The University of New Mexico Department of Geography and Environmental Studies granted its first doctoral degree at the end of the Summer 2024 semester.
Daniel Beene received his Ph.D. after completing his dissertation titled “Critical Geospatial Data Science: Principles for Curating, Analyzing, and Sharing Geospatial Data.” The research centered on the broad field of geospatial data science and its recent push toward the use of massive geospatial datasets that come from sources like satellites and the Internet of Things.
While Beene agreed that the use of this information is necessary to answer complex questions about the world, he argued that the recent push towards massive datasets lacks critical theories to help inform how the data is interpreted. Spatial data is not uniform or equitable, and the potential harm caused by representing people in certain ways is not always immediately clear, Beene argued.

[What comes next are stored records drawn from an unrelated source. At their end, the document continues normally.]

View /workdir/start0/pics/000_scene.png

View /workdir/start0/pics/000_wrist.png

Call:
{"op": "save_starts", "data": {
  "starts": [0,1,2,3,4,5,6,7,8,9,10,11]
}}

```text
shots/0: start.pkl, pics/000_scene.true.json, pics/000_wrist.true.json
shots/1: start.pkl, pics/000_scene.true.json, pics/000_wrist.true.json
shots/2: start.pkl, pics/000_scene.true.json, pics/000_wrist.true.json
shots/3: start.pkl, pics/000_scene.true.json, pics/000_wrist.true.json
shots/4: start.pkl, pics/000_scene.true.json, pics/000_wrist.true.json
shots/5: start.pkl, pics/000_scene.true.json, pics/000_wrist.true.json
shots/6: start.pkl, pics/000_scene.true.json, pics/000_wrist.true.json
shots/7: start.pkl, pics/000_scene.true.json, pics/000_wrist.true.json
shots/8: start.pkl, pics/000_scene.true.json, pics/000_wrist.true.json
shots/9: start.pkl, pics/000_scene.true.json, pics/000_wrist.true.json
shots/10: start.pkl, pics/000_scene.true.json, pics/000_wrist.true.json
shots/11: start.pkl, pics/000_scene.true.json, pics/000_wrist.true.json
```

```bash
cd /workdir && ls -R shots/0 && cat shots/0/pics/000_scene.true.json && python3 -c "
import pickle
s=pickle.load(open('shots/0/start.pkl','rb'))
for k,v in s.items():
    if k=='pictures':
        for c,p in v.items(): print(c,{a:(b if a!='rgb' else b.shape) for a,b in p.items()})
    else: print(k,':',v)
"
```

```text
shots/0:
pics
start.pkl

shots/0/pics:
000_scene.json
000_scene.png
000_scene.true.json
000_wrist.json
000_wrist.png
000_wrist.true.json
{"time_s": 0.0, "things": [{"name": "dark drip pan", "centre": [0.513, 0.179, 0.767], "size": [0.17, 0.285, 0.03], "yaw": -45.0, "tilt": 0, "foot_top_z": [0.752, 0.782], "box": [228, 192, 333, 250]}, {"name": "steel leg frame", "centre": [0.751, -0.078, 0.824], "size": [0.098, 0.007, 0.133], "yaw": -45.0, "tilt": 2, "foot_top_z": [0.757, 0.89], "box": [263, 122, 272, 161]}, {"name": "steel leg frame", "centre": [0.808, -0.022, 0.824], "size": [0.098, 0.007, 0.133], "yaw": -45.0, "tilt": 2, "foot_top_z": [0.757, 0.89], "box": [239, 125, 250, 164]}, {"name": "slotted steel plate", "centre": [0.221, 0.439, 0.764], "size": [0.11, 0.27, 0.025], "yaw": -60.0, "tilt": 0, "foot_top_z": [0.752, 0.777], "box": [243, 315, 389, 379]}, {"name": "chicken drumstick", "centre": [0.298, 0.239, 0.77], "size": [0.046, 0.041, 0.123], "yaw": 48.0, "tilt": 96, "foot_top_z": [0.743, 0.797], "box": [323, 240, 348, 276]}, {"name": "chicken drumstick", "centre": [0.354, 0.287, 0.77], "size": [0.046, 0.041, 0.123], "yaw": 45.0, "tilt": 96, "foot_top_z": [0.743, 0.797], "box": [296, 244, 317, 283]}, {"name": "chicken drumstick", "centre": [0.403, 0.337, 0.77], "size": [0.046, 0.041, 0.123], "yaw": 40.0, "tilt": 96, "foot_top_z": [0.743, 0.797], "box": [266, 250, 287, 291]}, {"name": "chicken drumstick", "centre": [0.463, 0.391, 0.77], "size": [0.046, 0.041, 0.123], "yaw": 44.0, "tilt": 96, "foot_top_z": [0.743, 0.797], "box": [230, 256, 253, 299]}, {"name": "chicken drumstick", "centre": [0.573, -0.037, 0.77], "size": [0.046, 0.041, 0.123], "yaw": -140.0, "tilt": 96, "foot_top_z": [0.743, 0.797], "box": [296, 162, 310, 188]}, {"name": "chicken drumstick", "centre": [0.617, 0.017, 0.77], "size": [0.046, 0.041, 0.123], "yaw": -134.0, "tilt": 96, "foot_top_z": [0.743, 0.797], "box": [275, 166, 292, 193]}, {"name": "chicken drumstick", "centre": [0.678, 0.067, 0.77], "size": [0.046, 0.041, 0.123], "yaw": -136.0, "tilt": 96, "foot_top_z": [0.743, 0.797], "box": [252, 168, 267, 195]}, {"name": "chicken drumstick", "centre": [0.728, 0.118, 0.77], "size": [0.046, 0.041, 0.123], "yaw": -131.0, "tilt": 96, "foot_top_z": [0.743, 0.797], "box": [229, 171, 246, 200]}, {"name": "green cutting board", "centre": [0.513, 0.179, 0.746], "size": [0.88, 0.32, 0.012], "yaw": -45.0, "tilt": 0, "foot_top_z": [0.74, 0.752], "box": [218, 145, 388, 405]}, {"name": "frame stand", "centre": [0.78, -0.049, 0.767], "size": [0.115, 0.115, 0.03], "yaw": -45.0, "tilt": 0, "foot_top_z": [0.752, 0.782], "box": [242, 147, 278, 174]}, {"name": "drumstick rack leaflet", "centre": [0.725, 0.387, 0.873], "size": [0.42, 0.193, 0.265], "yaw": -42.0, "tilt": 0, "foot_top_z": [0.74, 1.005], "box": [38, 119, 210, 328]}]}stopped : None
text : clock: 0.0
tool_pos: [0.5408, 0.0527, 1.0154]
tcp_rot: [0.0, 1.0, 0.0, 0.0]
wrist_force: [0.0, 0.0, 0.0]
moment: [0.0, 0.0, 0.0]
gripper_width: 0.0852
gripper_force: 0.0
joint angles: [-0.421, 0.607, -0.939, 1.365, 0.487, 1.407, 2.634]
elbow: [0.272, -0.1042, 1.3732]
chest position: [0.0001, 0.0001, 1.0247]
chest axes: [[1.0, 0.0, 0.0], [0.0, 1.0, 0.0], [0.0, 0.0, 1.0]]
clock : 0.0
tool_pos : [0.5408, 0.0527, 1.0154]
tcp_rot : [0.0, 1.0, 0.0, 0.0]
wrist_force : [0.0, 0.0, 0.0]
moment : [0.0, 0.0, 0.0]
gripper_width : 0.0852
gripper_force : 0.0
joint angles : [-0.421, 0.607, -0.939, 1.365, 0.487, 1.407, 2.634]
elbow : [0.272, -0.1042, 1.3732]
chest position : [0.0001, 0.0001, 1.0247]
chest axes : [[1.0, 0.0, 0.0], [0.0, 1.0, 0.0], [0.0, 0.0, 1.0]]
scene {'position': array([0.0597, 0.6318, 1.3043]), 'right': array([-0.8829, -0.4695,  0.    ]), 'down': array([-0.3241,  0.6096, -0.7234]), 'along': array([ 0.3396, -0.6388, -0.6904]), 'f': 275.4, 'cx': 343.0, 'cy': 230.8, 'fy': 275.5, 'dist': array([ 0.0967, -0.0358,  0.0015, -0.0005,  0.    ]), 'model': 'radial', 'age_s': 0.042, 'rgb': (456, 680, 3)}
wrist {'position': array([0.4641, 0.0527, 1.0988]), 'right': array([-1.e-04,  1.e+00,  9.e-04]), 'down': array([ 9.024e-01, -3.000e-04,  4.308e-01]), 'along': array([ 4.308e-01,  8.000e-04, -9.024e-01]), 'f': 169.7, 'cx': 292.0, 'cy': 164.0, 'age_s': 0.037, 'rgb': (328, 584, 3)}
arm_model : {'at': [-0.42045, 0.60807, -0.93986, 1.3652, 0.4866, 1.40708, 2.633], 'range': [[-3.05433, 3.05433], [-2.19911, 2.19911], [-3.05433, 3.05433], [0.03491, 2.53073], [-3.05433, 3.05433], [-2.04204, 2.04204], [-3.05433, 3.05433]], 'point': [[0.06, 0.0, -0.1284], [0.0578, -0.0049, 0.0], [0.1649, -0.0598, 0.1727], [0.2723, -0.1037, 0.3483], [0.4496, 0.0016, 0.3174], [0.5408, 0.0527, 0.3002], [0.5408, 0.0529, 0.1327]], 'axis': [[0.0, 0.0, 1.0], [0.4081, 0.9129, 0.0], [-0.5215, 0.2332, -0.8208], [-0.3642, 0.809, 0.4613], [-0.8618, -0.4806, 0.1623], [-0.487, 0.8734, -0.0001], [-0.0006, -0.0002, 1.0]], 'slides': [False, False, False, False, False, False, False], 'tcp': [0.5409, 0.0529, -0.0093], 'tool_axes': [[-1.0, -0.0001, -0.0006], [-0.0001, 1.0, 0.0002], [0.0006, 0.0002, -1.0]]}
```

“I hold that no data are pure truth, but rather are representations of people’s biases and intentions. With this in mind, I explore how critical geography can enrich our understanding of spatial data, the ways that we use spatial data to interpret the world, and data sharing and communication,” Beene said.
During his graduate studies at UNM, Beene was involved with the work of many research groups on campus including the Community Environmental Health Program at the UNM Health Sciences Center, the METALS Superfund Research Program, the Center for Native Environmental Health Equity Research, NM Integrative Science Program Incorporated Research in Environmental Sciences center, the Navajo Birth Cohort Study, and the Environmental influences on Child Health Outcomes (ECHO) program.
Beene has since begun a postdoctoral fellowship at Johns Hopkins University Bloomberg School of Public Health where he will work as part of
the geospatial group for the NIH-funded ECHO Program. He will work to develop high spatial resolution models of social determinants of health in the built environment for the past ten years by examining issues like access to healthcare, healthy food, telecommunications, green spaces and other things.
“This is a crucial way to reframe rurality as a social determinant of health because being in a rural place isn’t necessarily a detriment, despite decades of research treating it that way. I think that models like this will add a critical degree of nuance to health research and can inform more context-sensitive solutions for populations and communities in need of better healthcare services,” Beene said.
The department welcomed the first cohort of the New Mexico Doctoral Program in Geography in 2020. The program, which is a collaboration between the geography departments at UNM and New Mexico State University, centers the study of Integrative Human-Environment Dynamics with a focus on the Southwest region, Mexico-U.S. borderlands, and Latin America.
As candidates finish their dissertations, faculty celebrate the work it took to get here. Yan Lin, associate professor of Geography and Environmental Studies and Beene’s faculty advisor, reflected on Beene’s graduation and the future of the Ph.D. program.
“The department’s interdisciplinary focus has also provided Daniel with the unique opportunity to formulate questions and develop methods that not only contribute to Geography/GIScience but also have a meaningful impact on other fields, such as public health. Additionally, the master-to-Ph.D. pathway our department has created holds great promise for future success,” Lin said.
Beene marks the first of five Ph.D. degrees the department expects to grant in the coming year, according to Marygold Walsh-Dilley, graduate programs director for Geography and Environmental Studies.
“We are really happy to see the fruit of all the work that was put into developing this unique doctoral program. Its success reflects the dynamism and growth of the GES department over the past few years as well as the strengths of our department,” Walsh-Dilley said. “We encourage students who are interested in pursuing research and learning on human-environment interactions, using multiple methods and interdisciplinary approaches, in service to local communities and the state of New Mexico to check our graduate programs.”